Blasphemie-Urteil: „Ist das Paradies etwa ein Bordell?“
Ein scharfer Kritiker des national-religiösen Regierungschefs Recep Tayyip Erdogan, wurde der türkische Starpianist und Komponist Fazil Say, 43, am Montag in Istanbul von einem Gericht zu zehn Monaten bedingter Haft wegen Blasphemie verurteilt.
Anfang April 2012 löste Fazil Say eine Welle der Empörung bei religiösen Fundamentalisten in der Türkei aus. Der bekennende Atheist hatte sich in seinem Twitter-Account unter anderem über einen Muezzin und den Koran amüsiert. Am 5. April 2012 hatte er sich über einen Muezzin lustig gemacht, der bei seinem Gebetsaufruf besondere Eile an den Tag gelegt hatte: In nur 22 Sekunden sei dessen Gesang beendet gewesen, und Say tweetete: „Warum so eine Eile? Hast du eine Geliebte, die auf dich wartet, oder einen Raki auf dem Tisch?“ In einem anderen Tweet fragte er: „Ich weiß nicht, ob ihr es gemerkt habt? Überall, wo es Schwätzer, Gemeine, Sensationsgierige, Diebe, Scharlatane gibt, sie alle sind übertrieben gläubig. Ist das ein Paradoxon?“
Say tweetete auch Verse, die dem mittelalterlichen persischen Dichter Omar Khayyām (1048–1131) zugeschrieben werden, in denen es u.a. heißt: „Du sagst, in den Flüssen (im Paradies) wird Wein fließen – ist denn das Paradies eine Kneipe?“ – oder bezüglich der Jungfrauen, die den Gläubigen vom Koran im Paradies versprochen werden: „Ist das Paradies etwa ein wunderbares Bordell?“
Drei türkische Bürger hatten daraufhin Anzeige erstattet. Ob aus eigenem Antrieb oder nicht, ist unklar.

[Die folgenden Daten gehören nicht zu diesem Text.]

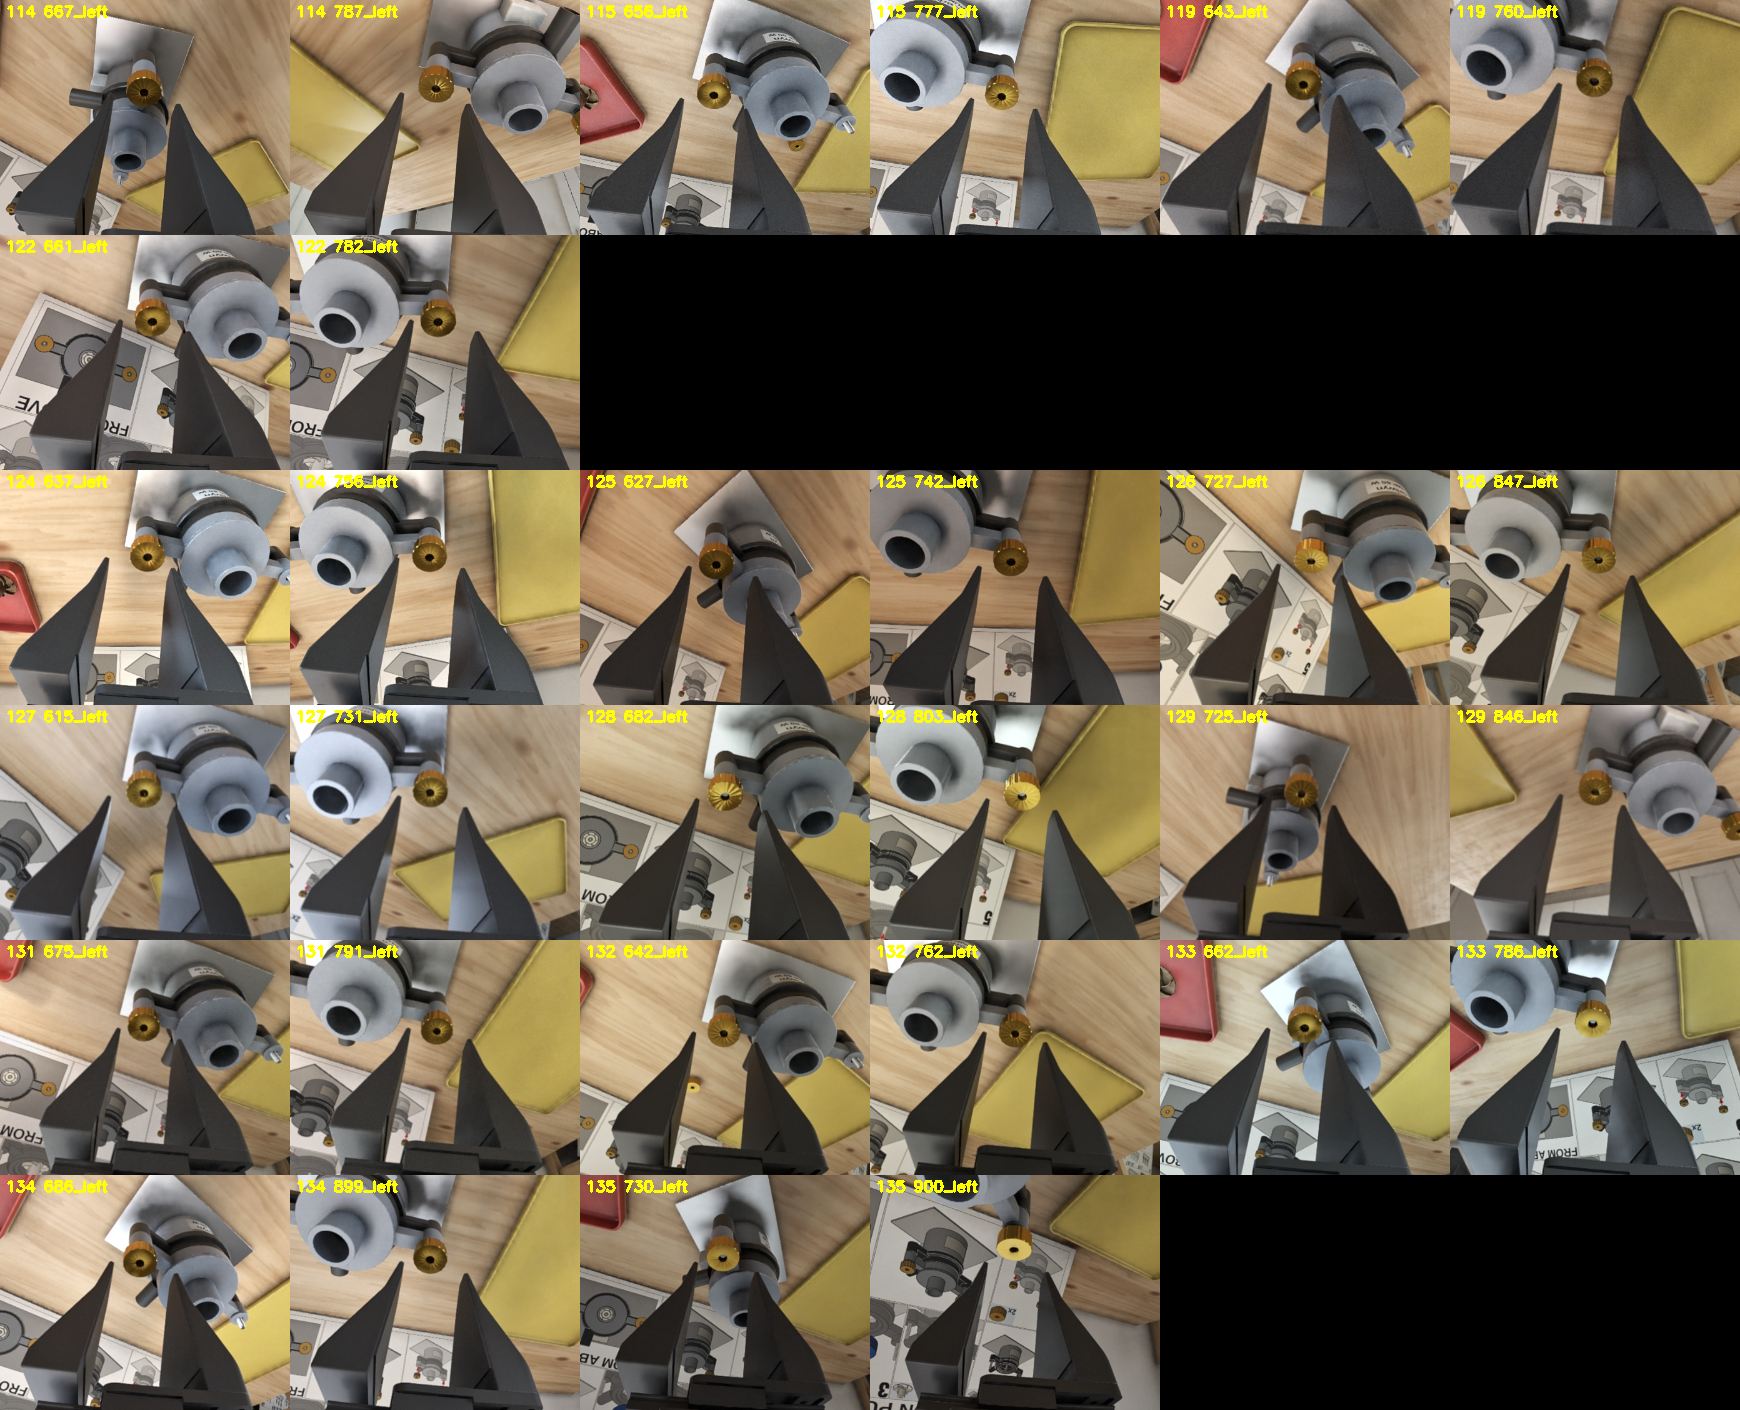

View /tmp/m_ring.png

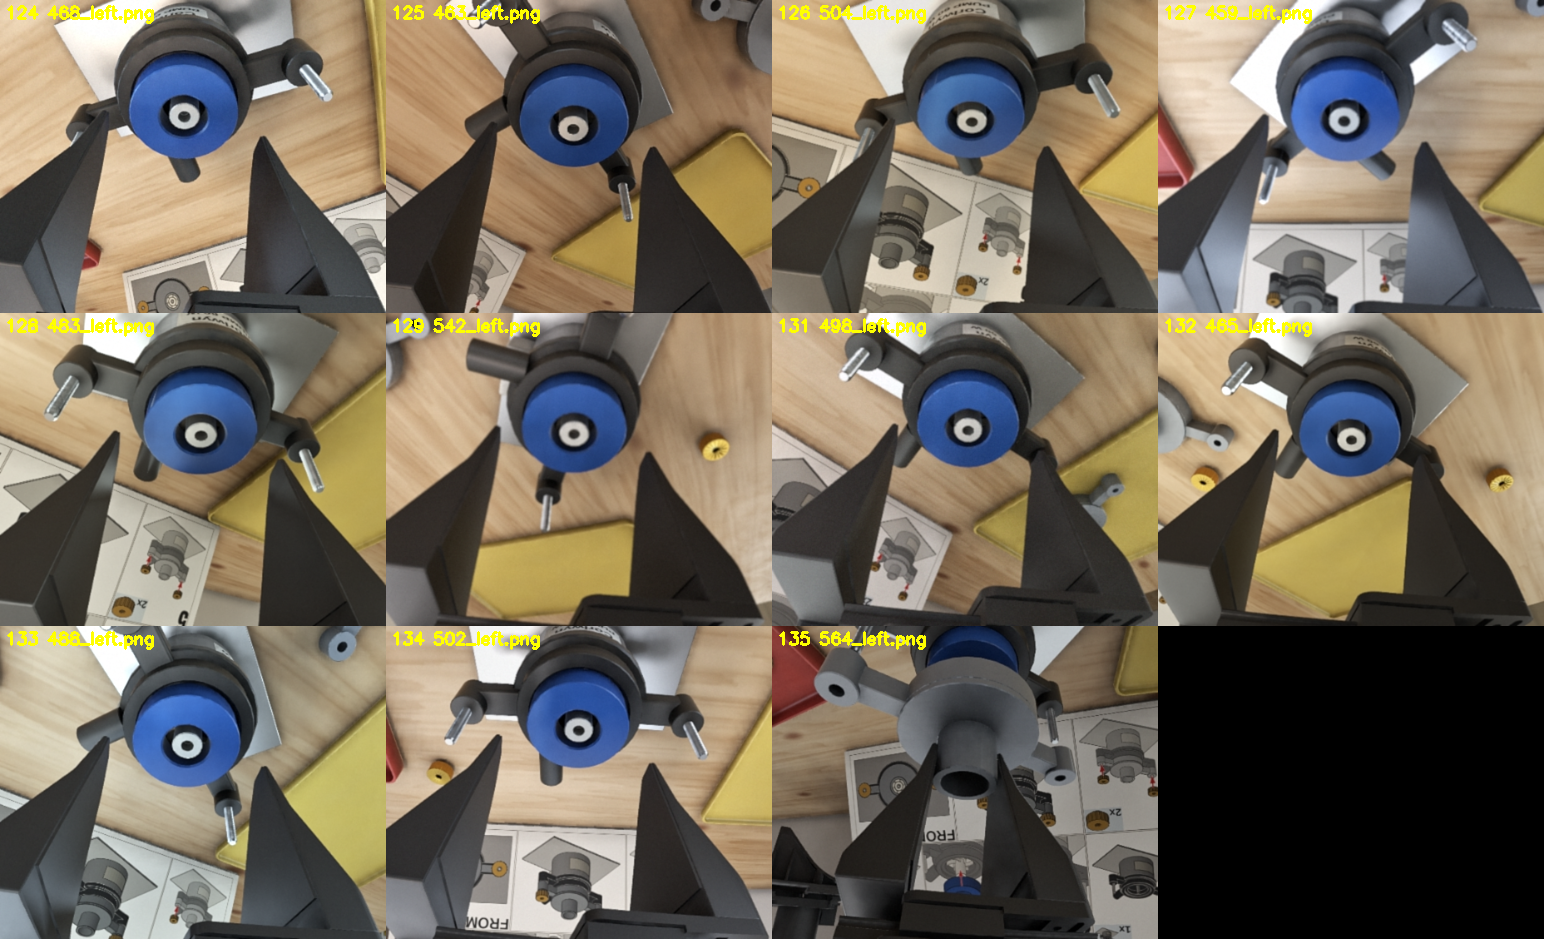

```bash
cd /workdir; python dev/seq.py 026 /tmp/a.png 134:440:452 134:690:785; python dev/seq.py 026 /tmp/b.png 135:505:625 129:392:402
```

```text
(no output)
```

Say will nach Japan auswandern, bei der Urteilsverkündung war er nicht anwesend, er befindet sich auf Tournee in Deutschland. Der Sohn eines Musikwissenschaftlers wurde bereits als Kind von David Levin entdeckt und gefördert. Weil er mit einer Lippen-Kiefern-Gaumenspalte geboren wurde, schenkten ihm die Eltern ein Blasinstrument, bald saß er am Klavier. Say schämt sich „für das Arabesk-Proletentum beim türkischen Volk“.